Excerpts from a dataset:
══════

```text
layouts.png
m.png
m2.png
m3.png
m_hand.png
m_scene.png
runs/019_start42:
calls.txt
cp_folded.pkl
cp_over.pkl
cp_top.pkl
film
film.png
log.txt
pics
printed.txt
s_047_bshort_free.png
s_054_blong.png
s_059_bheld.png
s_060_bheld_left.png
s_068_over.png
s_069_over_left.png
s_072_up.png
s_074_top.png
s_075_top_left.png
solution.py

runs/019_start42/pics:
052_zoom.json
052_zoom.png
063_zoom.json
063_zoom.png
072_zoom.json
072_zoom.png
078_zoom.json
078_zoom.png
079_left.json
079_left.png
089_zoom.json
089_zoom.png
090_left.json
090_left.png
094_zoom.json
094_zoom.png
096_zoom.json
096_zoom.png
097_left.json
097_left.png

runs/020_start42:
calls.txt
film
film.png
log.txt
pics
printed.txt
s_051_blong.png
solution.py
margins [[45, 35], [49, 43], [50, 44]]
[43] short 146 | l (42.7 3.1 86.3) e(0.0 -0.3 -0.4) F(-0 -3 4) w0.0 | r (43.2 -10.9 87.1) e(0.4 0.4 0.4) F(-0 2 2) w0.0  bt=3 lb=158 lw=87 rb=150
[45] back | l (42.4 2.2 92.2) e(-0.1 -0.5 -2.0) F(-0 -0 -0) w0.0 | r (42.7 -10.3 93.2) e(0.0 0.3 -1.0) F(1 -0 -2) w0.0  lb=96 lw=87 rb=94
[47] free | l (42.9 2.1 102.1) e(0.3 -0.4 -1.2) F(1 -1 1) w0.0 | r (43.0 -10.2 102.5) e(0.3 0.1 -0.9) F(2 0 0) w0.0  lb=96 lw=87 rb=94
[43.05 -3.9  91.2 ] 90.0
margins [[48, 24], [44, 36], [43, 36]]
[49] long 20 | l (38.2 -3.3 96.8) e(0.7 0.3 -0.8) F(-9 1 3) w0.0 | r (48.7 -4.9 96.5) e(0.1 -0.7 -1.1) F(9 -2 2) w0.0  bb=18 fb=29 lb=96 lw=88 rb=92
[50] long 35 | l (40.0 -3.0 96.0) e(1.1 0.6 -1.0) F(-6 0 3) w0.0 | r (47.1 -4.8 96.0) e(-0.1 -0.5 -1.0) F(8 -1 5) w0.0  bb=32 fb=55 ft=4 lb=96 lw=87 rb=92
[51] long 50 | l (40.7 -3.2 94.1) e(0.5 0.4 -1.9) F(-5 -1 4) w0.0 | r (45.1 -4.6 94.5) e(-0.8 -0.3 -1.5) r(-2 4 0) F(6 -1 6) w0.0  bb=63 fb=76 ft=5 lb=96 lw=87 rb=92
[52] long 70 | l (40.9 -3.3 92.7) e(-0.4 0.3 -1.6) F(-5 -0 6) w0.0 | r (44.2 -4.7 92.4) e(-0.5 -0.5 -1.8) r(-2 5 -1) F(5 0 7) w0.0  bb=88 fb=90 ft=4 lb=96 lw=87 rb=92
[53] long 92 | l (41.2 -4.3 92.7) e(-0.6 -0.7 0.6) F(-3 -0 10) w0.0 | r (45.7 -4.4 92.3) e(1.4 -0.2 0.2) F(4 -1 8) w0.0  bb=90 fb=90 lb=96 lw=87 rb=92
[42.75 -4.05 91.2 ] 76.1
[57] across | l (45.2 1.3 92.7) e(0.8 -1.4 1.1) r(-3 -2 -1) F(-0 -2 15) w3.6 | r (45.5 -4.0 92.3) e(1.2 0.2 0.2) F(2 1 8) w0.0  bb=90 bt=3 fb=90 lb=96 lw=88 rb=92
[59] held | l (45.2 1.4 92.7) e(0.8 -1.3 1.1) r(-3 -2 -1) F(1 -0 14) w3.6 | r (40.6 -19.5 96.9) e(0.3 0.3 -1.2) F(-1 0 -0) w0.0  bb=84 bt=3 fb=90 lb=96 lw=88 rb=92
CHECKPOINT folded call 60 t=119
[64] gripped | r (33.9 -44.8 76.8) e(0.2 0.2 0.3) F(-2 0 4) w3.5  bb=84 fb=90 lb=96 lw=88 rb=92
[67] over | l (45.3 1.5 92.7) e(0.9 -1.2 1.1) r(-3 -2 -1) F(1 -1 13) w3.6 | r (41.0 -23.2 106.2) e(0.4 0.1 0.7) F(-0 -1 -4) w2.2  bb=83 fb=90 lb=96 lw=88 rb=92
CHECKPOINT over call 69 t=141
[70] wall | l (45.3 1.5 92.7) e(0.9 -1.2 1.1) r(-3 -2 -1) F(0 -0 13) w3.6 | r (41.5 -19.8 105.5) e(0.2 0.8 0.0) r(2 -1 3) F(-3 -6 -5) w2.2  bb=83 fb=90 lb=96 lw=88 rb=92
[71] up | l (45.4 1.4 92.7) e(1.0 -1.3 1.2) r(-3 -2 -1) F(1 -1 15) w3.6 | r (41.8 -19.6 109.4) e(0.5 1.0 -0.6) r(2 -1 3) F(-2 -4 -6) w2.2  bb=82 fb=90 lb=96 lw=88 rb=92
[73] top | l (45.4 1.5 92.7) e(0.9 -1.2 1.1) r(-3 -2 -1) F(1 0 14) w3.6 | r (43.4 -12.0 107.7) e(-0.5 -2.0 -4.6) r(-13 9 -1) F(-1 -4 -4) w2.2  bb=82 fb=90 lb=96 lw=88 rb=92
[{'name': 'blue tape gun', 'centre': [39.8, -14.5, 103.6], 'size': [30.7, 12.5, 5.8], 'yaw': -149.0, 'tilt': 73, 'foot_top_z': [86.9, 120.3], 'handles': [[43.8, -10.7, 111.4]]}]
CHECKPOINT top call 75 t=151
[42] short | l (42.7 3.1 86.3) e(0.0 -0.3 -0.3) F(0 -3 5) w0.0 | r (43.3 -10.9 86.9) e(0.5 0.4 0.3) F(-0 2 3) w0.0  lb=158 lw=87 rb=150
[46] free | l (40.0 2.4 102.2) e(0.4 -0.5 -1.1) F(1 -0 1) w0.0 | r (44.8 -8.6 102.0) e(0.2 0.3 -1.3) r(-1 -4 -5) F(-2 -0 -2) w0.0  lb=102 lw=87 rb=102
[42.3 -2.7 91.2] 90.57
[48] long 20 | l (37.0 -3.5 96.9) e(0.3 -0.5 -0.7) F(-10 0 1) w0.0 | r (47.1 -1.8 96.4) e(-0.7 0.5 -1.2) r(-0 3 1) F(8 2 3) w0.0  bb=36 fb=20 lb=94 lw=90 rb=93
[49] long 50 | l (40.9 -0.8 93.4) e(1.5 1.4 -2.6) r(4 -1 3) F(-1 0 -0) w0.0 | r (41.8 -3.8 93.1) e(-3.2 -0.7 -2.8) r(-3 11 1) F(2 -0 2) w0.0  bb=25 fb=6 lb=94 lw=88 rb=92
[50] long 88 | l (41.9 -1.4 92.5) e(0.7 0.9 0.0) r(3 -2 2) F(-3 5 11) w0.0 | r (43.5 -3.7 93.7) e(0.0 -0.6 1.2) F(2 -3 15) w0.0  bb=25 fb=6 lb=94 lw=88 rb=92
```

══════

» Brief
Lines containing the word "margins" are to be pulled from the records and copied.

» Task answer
margins [[45, 35], [49, 43], [50, 44]]
margins [[48, 24], [44, 36], [43, 36]]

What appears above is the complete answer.